1. As palavras têm uma origem, percorrem um caminho e constroem uma história.
Sucede que, não raramente e como notou Ludwig Wittgenstein, o seu significado é tomado não a partir da sua génese, mas a partir do uso que lhe é dado ao longo do tempo.
Católico tornou-se indicador de parcela. Designa uma parte dos crentes e dos cristãos: aqueles que seguem o Bispo de Roma.
Sucede que, etimologicamente, católico evoca não uma parte mas o todo.
O primeiro a empregar este conceito terá sido Aristóteles, na sua célebre Metafísica.
Aí defende que a verdade é católica. Está na totalidade. Hegel e von Balthasar repetiram este ensinamento nas suas obras.
Decompondo a palavra, verificamos que católico vem de kath olon, isto é, segundo o todo.
2. Importa ter presente que esta totalidade não pode ser vista apenas a partir da presença. Ela tem de incluir também (e cada vez mais) a participação e a abertura.
Concretizando, isto significa que a Igreja é católica não somente quando está em toda a terra.
Ela torna-se católica quando acolhe todas as perspectivas, todas as preocupações e todos os contributos.
Neste sentido, ser católico é mais do que pertencer a uma comunidade. É, acima de tudo, contribuir para uma fundamental unidade de todo o género humano.
Não se trata do nós diante do eles. Trata-se, no fundo, de uma consciência activa de pertença à comum humanidade.
Não está em risco a identidade. Ser católico é aceitar uma identificação. Mas, como bem adverte Timothy Radcliffe, não é uma identificação com base na exclusão.
Como pode defender a exclusão quem se apregoa discípulo de alguém que deu a vida por todos?
3. É preciso voltar às origens. Não para nelas estacionar, mas para delas voltar a partir.
Não basta uma alteração nas formas de agir. É necessária uma mudança de paradigma.
A Igreja tende a ver-se a partir de um centro (Roma). É importante que ela se reveja a partir da sua fonte (Jerusalém).
Na fonte, encontra-se o serviço, não o poder. A Igreja, como destaca Santos Sabugal, assenta num modelo fontal (Jesus, o Servo) e num modelo paradigmático (Maria, a Serva).
Na hora que passa, o serviço à paz desponta como a maior prioridade.
Daí a necessidade de um encontro verdadeiramente católico em Jerusalém.
4. Poderia começar por um encontro de católicos, de representantes de todas as comunidades, de todas as tendências, de todas as sensibilidades.
Deveria alargar-se, num segundo momento, a todos os cristãos, desbravando caminho para uma unidade sem uniformidade.
E, finalmente, tal encontro haveria de congregar todas as religiões.
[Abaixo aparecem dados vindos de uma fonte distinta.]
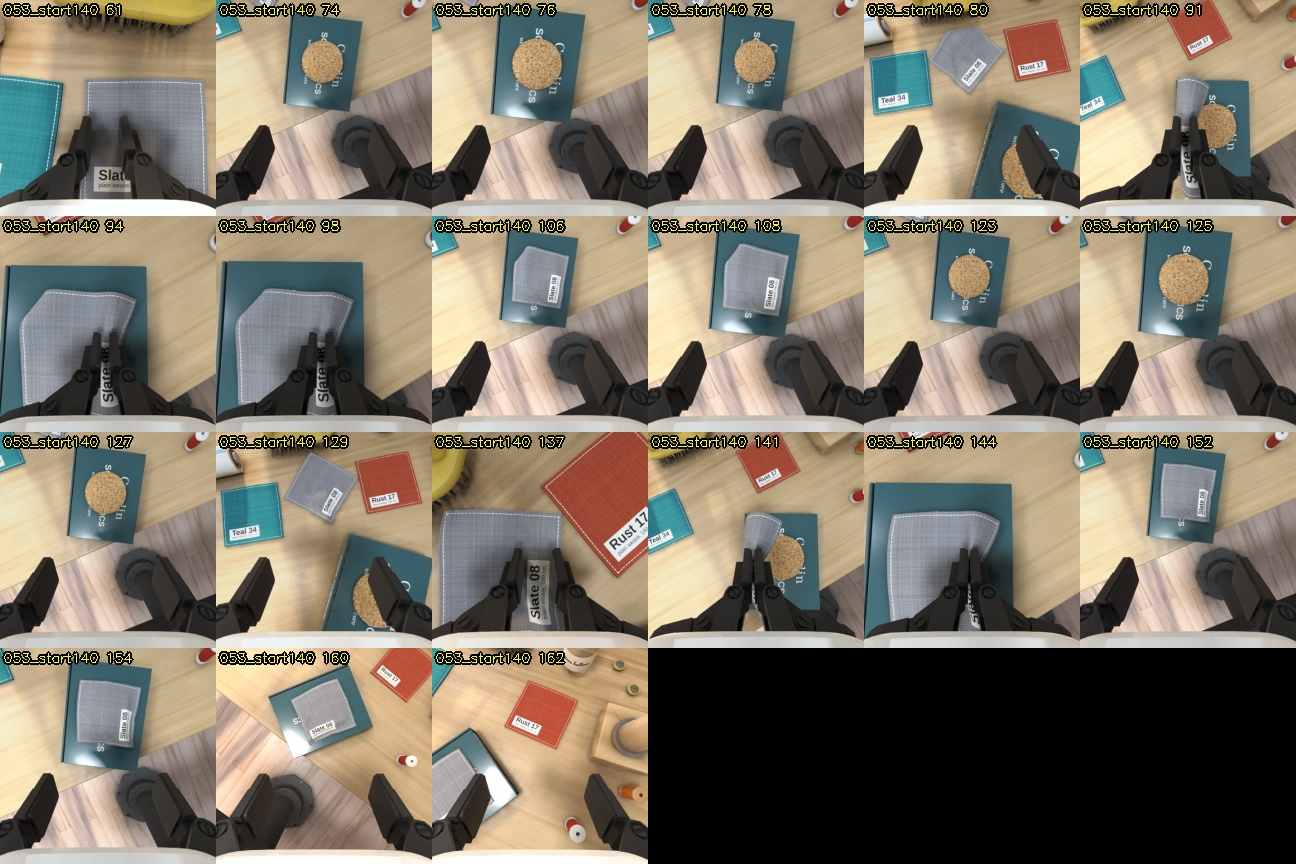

A paz do mundo, como incansavelmente tem recordado Hans Küng, não se obtém sem a paz entre todas as religiões.
Ainda subsistem muitas clivagens entre os credos. Grande parte das guerras tem uma fractura de índole religiosa.
A cidade que o profeta entrevia como agregadora de todos os povos (cf. Is 2, 2-5) pode oferecer uma perspectiva holística que integre os pontos de vista demasiado atomísticos que teimam em cavar divisões.
Até agora, temos olhado o todo a partir das partes. Impõe-se que nos habituemos, a partir de agora, a contemplar as partes a partir do todo.
A verdade é integradora e, por isso, conciliadora e pacificante.
É no todo (e em todos) que a verdade nos visita. Insistir nos pontos de vista parciais, quando em causa está a totalidade, é perder tempo e desperdiçar oportunidades.
Para tal, é urgente acentuar as convergências e saber conviver com as diferenças.
Respeitando as diversas tradições, é bom que haja uma sobriedade no apelo a leis, normas e cânones.
Basta um mandamento, aquele que Jesus nos legou: «Amai-vos uns aos outros» (Jo 13, 14).
Haverá algo mais totalizante, mais universal e, portanto, mais católico que o amor?